Figure 6. Characterization of KMT gene expression and histone methylation during C. parvum infection in HCT-8 in vitro culture. (a). RT qPCR analysis illustrating expression of CpSET genes during C. parvum development in vitro. The expression levels were analysed in triplicates and normalized with 18S rRNA gene as the internal control. The ΔCt values at the sporozoite stage were used to calibrate. (b). Immunofluorescence analysis of histone lysine modifications in different stages of C. parvum. Co-staining with anti-histone antibodies (H3 and H4) and anti-histone methylation antibodies H3K4me3, H3K36me3 and H4K20me3 (green), anti-Cryptosporidium antibody (red) and DAPI (blue).

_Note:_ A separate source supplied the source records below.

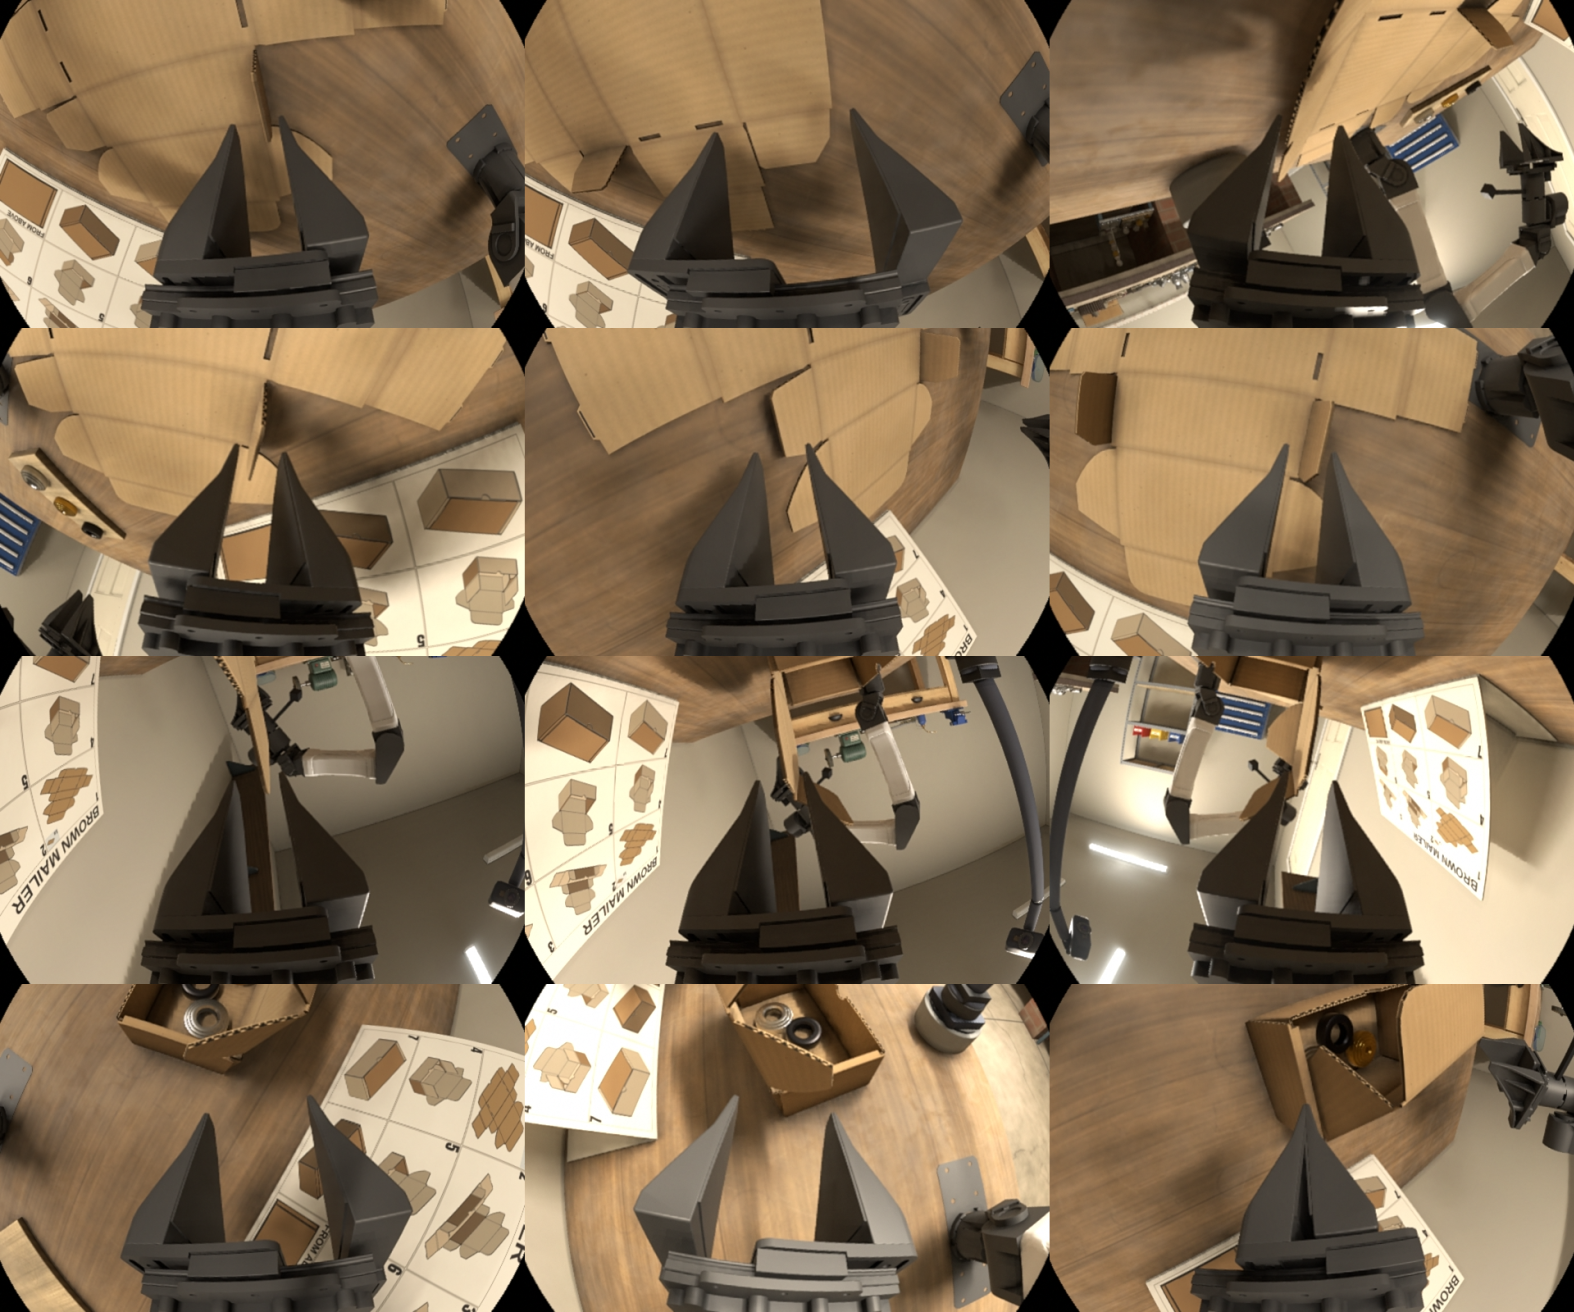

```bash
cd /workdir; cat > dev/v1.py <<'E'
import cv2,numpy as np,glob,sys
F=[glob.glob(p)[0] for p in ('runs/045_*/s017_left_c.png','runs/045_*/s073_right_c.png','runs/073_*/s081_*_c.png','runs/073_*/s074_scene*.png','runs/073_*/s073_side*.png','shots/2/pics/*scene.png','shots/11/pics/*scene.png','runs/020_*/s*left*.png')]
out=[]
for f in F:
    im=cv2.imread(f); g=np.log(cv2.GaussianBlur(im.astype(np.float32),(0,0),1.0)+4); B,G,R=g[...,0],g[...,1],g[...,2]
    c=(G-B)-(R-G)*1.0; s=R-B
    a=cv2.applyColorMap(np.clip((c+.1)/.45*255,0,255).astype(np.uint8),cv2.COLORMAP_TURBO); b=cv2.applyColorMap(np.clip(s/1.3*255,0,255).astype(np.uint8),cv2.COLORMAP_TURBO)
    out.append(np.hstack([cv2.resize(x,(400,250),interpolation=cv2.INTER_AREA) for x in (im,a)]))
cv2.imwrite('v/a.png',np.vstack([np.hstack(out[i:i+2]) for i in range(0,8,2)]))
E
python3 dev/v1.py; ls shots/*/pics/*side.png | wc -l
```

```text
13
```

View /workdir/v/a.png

Figure 7. Impact of C. parvum infection on host histone methylation events. (a). Immunofluorescence analysis of histone methylation events during C. parvum infection in vivo at day 60 PI. The red squares represent enlarged images of the infected tissue. Red and white arrows represent infected and uninfected epithelial cells within the intestinal crypt, respectively. Co-staining with antibodies recognizing specific histone methylation (such as H3K36me3, H3K27me3), Histone H3 (green), anti-Cryptosporidium antibody (red) and DAPI (blue) of the ileo-caecal region of C. parvum infected SCID mice. (b). Quantification of fluorescence intensity signals of anti-methylation antibodies in C. parvum infected vs non-infected ileo-cecal tissue. The fluorescence signals were measured for 50 nuclei per sample. For the statistical analysis, a mixed regression model was created considering fluorescence quantification as the main outcome and sample identifier as the random effect. The difference in the fluorescence intensity signals was statistically significant (p<0.05). (c). Immunofluorescence analysis of histone methylation events during C. parvum infection in vitro at 55h PI. (d). Quantification of fluorescence intensity signals of anti-methylation antibodies in C. parvum infected vs non-infected HCT8 cells. The fluorescence signals were measured for 50 nuclei per sample. The difference in the fluorescence intensity signals was statistically significant (p<0.05). (e). Western blotting analysis of histone methylation events during C. parvum infection in vitro at 24 h PI (asexual stage), 55 h PI (sexual stages) after purification of histones from host cell. F) the histograms represent relative intensity signals measured in infected HCT-8 cells with respect to non-infected HCT-8 cells. Each sample was normalized to the H3 used as internal control. The graph represents means in triplicate values for Non-infected HCT8 cells (NI), or infected HCT8 cells (I). Scale bar − 20 µm. Results are representative of three independent experiments.